Let jx, jy, jz be generators of the Lie algebra of SU(2) and SO(3). In quantum mechanics these three operators are the components of a vector operator known as angular momentum. Examples are the angular momentum of an electron in an atom, electronic spin,and the angular momentum of a rigid rotor. In all cases the three operators satisfy the following commutation relations,

[j_x,j_y] = i j_z,\quad [j_z,j_x] = i j_y,\quad [j_y,j_z] = i j_x,

where i is the purely imaginary number and Planck's constant \hbar has been put equal to one. The operator

j^2 = j_x^2 + j_y^2 + j_z^2

is a Casimir operator of SU(2) (or SO(3) as the case may be). It may be diagonalized together with jz (the choice of this operator is a convention), which commutes with j2. That is, it can be shown that there is a complete set of kets with

j^2 |jm\rangle = j(j+1) |jm\rangle,\quad j_z |jm\rangle = m |jm\rangle,

where j=0, \tfrac{1}{2}, 1, \tfrac{3}{2}, 2, \dots and m=-j, -j+1, \ldots, j. (For SO(3) the quantum number j is integer.)

A rotation operator can be written as

\mathcal{R}(\alpha,\beta,\gamma) = e^{-i\alpha j_z}e^{-i\beta j_y}e^{-i\gamma j_z},

where \alpha, \; \beta, and \gamma\; are Euler angles (characterized by the keywords: z-y-z convention, right-handed frame, right-hand screw rule, active interpretation).

The Wigner D-matrix is a square matrix of dimension 2j + 1 with general element

D^j_{m'm}(\alpha,\beta,\gamma) \equiv \langle jm' | \mathcal{R}(\alpha,\beta,\gamma)| jm \rangle = e^{-im'\alpha } d^j_{m'm}(\beta)e^{-i m\gamma}.

The matrix with general element

d^j_{m'm}(\beta)= \langle jm' |e^{-i\beta j_y} | jm \rangle

is known as Wigner's (small) d-matrix.

Wigner (small) d-matrix

Wigner1 gave the following expression

\begin{array}{lcl} d^j_{m'm}(\beta) &=& [(j+m')!(j-m')!(j+m)!(j-m)!]^{1/2} \sum_s \frac{(-1)^{m'-m+s}}{(j+m-s)!s!(m'-m+s)!(j-m'-s)!} \\ &&\times \left(\cos\frac{\beta}{2}\right)^{2j+m-m'-2s}\left(\sin\frac{\beta}{2}\right)^{m'-m+2s}. \end{array}

The sum over s is over such values that the factorials are nonnegative.

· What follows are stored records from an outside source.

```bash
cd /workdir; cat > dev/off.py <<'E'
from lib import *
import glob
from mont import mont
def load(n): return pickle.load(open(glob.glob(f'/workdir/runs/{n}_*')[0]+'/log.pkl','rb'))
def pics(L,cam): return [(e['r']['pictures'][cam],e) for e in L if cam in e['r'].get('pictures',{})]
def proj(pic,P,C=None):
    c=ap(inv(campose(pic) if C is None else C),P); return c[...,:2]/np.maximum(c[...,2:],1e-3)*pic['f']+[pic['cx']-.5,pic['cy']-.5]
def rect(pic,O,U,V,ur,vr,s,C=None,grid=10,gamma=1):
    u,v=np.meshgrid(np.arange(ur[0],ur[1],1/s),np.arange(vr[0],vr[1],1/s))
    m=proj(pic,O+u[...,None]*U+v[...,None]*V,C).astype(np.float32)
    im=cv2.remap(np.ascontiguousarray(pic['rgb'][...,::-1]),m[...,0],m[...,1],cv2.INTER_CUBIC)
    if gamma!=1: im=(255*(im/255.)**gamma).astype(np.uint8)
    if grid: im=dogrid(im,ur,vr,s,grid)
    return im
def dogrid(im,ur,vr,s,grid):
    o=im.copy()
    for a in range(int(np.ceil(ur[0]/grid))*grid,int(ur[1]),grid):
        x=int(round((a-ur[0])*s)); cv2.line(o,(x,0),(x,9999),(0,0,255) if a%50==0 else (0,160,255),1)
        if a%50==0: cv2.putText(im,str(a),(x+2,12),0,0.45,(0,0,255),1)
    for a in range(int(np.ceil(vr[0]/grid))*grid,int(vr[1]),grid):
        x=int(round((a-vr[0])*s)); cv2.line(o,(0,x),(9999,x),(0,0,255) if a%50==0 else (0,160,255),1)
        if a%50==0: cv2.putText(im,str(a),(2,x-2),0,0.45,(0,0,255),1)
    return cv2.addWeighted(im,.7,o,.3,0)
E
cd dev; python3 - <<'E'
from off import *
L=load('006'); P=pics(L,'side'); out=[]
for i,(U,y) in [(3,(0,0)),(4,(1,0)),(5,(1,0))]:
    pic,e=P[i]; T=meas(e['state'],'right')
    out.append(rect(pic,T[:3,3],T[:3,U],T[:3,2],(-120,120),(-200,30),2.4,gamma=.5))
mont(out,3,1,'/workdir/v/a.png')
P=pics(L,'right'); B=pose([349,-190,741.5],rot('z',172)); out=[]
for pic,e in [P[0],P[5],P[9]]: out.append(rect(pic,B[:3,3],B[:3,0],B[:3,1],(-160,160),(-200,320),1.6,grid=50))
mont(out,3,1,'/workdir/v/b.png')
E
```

Note: The d-matrix elements defined here are real. In the often-used z-x-z convention of Euler angles, the factor ( − 1)m' − m + s in this formula is replaced by (-1)^s\, i^{m-m'}, causing half of the functions to be purely imaginary. The realness of the d-matrix elements is one of the reasons that the z-y-z convention, used in this article, is usually preferred in quantum mechanical applications.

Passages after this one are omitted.